The President of the ECB, Christine Lagarde, addresses concerns regarding growth risks and interest rates

    by VT Markets
    /
    Oct 31, 2025

    Christine Lagarde, President of the European Central Bank, discussed the ECB’s choice to maintain key rates at the October policy meeting. Lagarde noted that some downside risks to growth have lessened, although the same cannot be said for inflation.

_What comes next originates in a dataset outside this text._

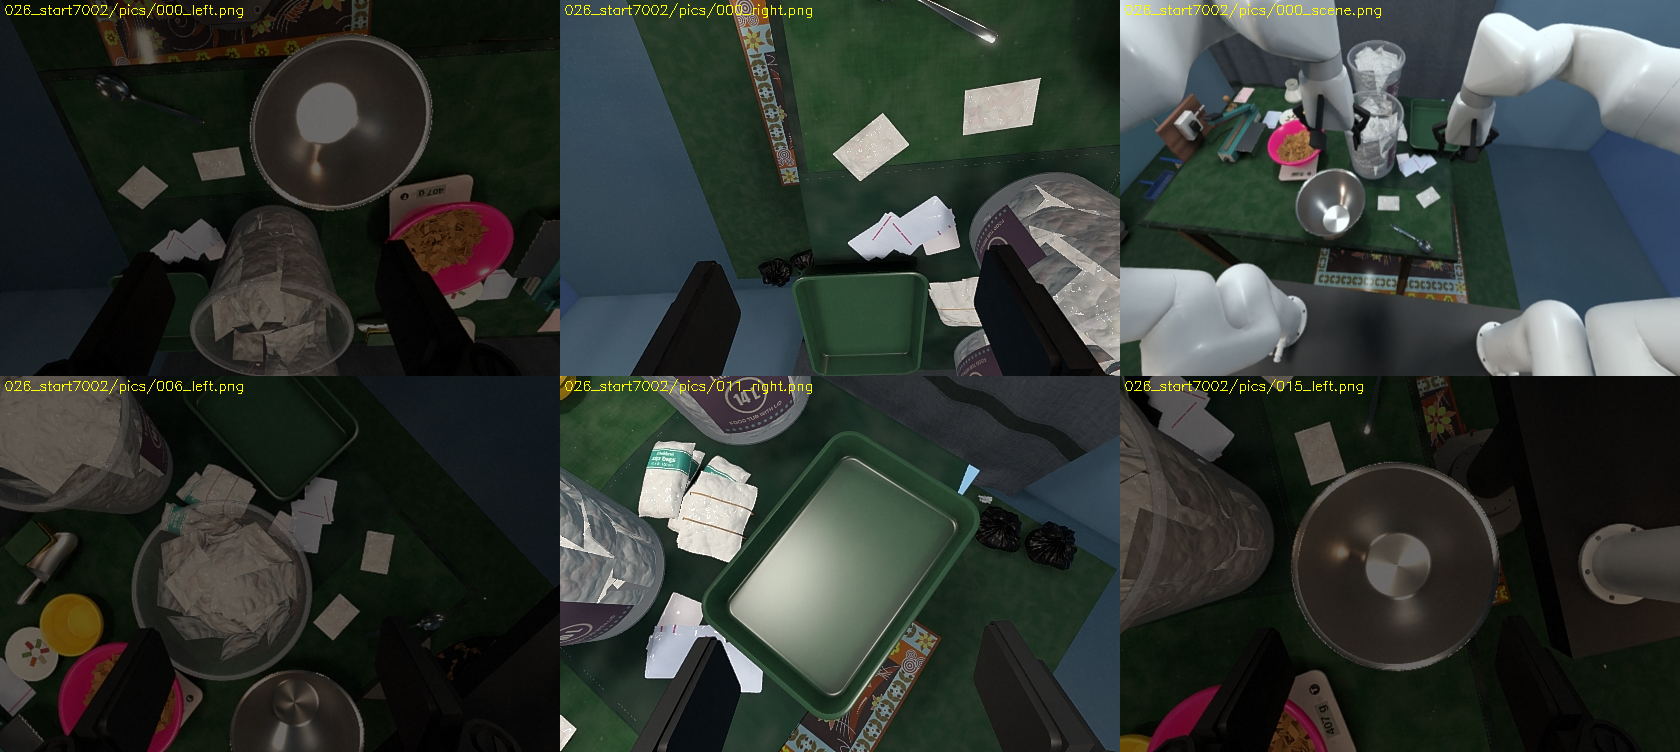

    Interest rates impact loans and savings and are set by central banks aiming for price stability, usually around a 2% inflation target. When inflation is below target, central banks might reduce rates to spur the economy; when it is above target, rates might be raised to curb inflation.

    Currency Strength And Interest Rates

    A country’s currency can strengthen with higher interest rates, making it more appealing for global funds. Conversely, higher interest rates can lower the price of Gold as they elevate the opportunity cost of holding Gold compared to interest-bearing assets.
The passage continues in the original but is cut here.